$f(x) = {\sin ^4}x + {\cos ^4}x$ in $\left[ {0,\frac{\pi }{2}} \right]$

We have, $f(x) = {\sin ^4}x + {\cos ^4}x$ in $\left[ {0,\frac{\pi }{2}} \right]$ …….(i)

(i) $f(x)$ is continuous in $\left[ {0,\frac{\pi }{2}} \right]$

[since, ${\sin ^4}x$ and ${\cos ^4}x$ are continuous functions and we know that, if $g$ and $h$ be continuous functions, then $(g + h)$ is a continuous function.]

(ii) ${f^\prime }(x) = 4{(\sin x)^3} \cdot \cos x + 4{(\cos x)^3} \cdot ( - \sin x)$

$= 4{\sin ^3}x \cdot \cos x - 4\sin x \cdot {\cos ^3}x$
$= 4\sin x\cos x\left( {{{\sin }^2}x - {{\cos }^2}x} \right)$ which exists in $\left( {0,\frac{\pi }{2}} \right)$ …….(ii)

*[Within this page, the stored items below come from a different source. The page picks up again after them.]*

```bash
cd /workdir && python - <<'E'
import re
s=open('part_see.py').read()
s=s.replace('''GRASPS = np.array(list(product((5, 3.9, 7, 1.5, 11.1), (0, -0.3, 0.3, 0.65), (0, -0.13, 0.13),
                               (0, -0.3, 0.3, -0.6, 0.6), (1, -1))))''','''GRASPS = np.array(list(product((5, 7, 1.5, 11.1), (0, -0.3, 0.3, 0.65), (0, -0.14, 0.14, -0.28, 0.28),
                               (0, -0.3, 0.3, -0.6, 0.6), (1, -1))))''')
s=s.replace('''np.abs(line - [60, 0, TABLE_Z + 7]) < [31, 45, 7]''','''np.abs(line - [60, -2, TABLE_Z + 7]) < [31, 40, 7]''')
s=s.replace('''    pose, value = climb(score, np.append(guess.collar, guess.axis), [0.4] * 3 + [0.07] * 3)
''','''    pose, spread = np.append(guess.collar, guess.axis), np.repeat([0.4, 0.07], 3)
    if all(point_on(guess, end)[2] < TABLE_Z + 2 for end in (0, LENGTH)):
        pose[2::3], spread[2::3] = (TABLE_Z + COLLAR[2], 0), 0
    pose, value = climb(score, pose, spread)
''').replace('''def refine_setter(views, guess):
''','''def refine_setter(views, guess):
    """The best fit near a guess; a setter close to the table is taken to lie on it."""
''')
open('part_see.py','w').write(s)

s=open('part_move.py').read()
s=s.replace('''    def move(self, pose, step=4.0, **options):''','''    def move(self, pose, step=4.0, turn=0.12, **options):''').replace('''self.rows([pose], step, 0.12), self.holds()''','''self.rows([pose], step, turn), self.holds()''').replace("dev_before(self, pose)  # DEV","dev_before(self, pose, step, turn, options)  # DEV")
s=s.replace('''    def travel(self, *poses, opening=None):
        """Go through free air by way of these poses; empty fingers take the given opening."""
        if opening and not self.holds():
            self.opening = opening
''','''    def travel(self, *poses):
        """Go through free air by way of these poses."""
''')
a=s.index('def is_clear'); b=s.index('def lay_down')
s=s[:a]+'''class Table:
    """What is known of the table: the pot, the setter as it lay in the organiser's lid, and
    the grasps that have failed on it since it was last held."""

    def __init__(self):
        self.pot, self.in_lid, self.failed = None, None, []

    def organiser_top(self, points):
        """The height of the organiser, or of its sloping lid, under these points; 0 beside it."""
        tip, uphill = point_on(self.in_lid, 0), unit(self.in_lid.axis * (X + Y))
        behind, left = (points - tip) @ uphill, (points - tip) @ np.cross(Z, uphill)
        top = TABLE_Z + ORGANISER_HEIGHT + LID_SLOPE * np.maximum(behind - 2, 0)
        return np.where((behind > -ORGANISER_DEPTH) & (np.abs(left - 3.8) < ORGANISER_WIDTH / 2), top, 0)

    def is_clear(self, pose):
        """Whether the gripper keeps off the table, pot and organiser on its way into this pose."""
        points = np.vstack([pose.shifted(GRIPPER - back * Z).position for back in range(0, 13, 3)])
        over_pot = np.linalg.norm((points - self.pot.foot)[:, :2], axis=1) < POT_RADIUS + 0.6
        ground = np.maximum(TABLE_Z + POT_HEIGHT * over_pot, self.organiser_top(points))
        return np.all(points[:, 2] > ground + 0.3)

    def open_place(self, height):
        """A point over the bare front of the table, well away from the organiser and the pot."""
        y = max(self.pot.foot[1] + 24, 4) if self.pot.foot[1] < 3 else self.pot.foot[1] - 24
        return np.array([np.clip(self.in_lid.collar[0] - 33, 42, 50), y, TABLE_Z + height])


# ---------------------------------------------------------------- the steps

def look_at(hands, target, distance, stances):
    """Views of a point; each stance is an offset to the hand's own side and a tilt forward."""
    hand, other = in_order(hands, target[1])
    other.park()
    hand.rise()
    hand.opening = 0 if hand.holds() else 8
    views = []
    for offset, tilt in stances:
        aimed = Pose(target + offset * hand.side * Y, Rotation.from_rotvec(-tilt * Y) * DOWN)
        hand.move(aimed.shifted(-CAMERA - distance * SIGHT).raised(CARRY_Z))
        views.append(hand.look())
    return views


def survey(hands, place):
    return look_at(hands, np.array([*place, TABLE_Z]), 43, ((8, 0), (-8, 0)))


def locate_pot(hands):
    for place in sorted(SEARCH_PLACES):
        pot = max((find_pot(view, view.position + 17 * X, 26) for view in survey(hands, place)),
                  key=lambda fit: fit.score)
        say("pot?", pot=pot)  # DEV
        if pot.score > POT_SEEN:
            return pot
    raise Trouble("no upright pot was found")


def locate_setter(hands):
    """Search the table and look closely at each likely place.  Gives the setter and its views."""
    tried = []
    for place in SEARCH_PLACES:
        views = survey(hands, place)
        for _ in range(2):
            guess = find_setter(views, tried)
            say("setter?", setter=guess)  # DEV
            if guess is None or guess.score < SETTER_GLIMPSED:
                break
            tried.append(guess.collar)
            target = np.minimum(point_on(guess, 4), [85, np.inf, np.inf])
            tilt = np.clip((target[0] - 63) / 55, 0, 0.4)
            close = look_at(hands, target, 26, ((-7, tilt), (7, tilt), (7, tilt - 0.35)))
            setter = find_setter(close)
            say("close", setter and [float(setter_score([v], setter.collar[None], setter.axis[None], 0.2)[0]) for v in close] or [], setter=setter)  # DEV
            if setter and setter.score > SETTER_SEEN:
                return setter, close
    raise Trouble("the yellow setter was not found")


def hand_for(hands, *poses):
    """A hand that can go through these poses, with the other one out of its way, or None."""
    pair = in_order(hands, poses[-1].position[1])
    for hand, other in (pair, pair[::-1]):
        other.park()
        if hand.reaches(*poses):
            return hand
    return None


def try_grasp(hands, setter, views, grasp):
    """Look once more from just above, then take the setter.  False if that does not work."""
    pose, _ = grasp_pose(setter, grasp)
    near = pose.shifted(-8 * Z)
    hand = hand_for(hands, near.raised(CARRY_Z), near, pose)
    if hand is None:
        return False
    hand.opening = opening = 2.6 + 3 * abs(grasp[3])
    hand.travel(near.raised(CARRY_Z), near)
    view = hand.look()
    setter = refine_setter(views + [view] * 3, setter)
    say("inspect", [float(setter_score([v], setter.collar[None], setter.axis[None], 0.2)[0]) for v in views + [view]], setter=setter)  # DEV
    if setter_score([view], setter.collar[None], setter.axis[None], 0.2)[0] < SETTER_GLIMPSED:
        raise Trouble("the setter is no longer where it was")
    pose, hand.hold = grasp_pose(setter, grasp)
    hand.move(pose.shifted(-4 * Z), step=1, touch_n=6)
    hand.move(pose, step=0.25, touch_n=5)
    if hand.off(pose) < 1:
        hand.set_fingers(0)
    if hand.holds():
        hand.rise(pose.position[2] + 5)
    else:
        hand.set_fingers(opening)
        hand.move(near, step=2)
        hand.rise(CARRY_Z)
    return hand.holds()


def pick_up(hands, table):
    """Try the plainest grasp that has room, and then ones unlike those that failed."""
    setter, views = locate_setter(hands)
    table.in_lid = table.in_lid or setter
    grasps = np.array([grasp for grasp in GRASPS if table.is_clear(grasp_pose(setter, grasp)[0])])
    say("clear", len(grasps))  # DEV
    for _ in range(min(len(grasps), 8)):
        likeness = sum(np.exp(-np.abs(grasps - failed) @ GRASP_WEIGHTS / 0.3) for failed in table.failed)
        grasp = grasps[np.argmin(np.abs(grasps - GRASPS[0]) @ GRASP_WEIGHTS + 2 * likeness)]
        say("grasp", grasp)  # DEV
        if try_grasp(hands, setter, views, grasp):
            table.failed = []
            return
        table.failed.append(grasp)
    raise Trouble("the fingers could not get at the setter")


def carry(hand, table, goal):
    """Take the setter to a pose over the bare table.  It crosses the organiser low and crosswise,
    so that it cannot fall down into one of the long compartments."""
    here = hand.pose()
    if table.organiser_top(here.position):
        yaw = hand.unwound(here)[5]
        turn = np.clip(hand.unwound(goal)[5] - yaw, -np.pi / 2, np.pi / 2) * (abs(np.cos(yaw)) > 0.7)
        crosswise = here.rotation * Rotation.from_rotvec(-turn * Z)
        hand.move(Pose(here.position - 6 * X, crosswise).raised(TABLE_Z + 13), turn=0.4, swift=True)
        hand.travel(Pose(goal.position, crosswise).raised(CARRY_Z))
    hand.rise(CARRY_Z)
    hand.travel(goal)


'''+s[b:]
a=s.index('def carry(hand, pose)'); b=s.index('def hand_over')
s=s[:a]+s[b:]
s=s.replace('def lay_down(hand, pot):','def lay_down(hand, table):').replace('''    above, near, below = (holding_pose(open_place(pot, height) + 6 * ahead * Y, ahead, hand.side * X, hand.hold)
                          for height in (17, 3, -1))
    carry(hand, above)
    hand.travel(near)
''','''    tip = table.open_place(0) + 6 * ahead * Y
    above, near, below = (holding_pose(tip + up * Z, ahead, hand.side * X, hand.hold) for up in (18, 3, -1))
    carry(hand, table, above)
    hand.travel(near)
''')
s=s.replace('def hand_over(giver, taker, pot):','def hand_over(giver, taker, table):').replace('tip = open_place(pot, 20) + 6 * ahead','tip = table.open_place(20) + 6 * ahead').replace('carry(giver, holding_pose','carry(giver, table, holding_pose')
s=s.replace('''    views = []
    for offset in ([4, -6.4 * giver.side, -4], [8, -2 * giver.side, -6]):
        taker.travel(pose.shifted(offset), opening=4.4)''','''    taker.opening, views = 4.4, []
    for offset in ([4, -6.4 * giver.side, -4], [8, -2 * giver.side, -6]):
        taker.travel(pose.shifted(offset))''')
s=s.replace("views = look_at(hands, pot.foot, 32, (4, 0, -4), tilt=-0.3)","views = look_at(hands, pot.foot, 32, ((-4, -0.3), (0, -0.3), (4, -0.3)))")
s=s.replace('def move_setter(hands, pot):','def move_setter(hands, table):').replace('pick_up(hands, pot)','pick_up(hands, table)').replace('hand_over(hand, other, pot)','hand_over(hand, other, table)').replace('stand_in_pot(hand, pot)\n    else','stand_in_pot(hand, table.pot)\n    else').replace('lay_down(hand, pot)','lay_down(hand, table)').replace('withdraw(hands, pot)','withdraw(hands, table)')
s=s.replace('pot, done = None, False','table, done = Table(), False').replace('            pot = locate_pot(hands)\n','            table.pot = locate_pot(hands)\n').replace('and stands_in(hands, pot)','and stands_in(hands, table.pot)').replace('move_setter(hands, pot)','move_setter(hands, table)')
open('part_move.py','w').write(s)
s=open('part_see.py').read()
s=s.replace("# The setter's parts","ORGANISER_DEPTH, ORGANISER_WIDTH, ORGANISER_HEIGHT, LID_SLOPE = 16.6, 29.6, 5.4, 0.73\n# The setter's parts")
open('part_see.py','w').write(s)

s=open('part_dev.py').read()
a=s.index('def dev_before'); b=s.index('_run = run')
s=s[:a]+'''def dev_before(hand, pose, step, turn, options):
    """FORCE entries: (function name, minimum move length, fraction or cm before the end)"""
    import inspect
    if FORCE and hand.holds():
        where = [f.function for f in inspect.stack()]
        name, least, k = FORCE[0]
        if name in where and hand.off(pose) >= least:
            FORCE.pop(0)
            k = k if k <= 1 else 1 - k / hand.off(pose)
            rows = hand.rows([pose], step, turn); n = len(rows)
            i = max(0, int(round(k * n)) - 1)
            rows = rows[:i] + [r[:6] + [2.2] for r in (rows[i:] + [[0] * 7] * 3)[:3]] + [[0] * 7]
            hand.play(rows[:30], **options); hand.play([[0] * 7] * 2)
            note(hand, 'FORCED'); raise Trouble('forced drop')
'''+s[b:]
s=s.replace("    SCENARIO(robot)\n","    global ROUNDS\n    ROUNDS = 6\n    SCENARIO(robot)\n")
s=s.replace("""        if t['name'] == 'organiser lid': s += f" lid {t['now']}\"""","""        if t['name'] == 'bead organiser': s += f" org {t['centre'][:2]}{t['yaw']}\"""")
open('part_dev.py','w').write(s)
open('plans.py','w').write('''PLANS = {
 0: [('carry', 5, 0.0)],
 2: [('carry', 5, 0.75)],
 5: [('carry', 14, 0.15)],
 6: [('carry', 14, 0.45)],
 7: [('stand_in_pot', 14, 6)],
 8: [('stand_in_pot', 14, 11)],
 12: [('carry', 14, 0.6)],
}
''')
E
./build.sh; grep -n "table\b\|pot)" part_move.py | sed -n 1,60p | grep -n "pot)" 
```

Hence, $f(x)$ is differentiable in $\left( {0,\frac{\pi }{2}} \right)$.

(iii) Also, $f(0) = 0 + 1 = 1$ and $f\left( {\frac{\pi }{2}} \right) = 1 + 0 = 1$

$\Rightarrow$ $f(0) = f\left( {\frac{\pi }{2}} \right)$
Conditions of Rolle's theorem are satisfied.

Hence, there exists atleast one $c \in \left( {0,\frac{\pi }{2}} \right)$ such that ${f^\prime }(c) = 0$.

therefore,$4\sin c\cos c\left( {{{\sin }^2}c - {{\cos }^2}c} \right) = 0$

$\Rightarrow$ $4\sin c\cos c( - \cos 2c) = 0$

$\Rightarrow$ $- 2\sin 2c \cdot \cos 2c = 0$

$\Rightarrow$ $\quad - \sin 4c = 0$

$\Rightarrow$ $\sin 4c = 0$

$\Rightarrow$ $4c = \pi$

$\Rightarrow$ $C = \frac{\pi }{4}$

and $\frac{\pi }{4} \in \left( {0,\frac{\pi }{2}} \right)$

Hence, Rolle's theorem has been verified.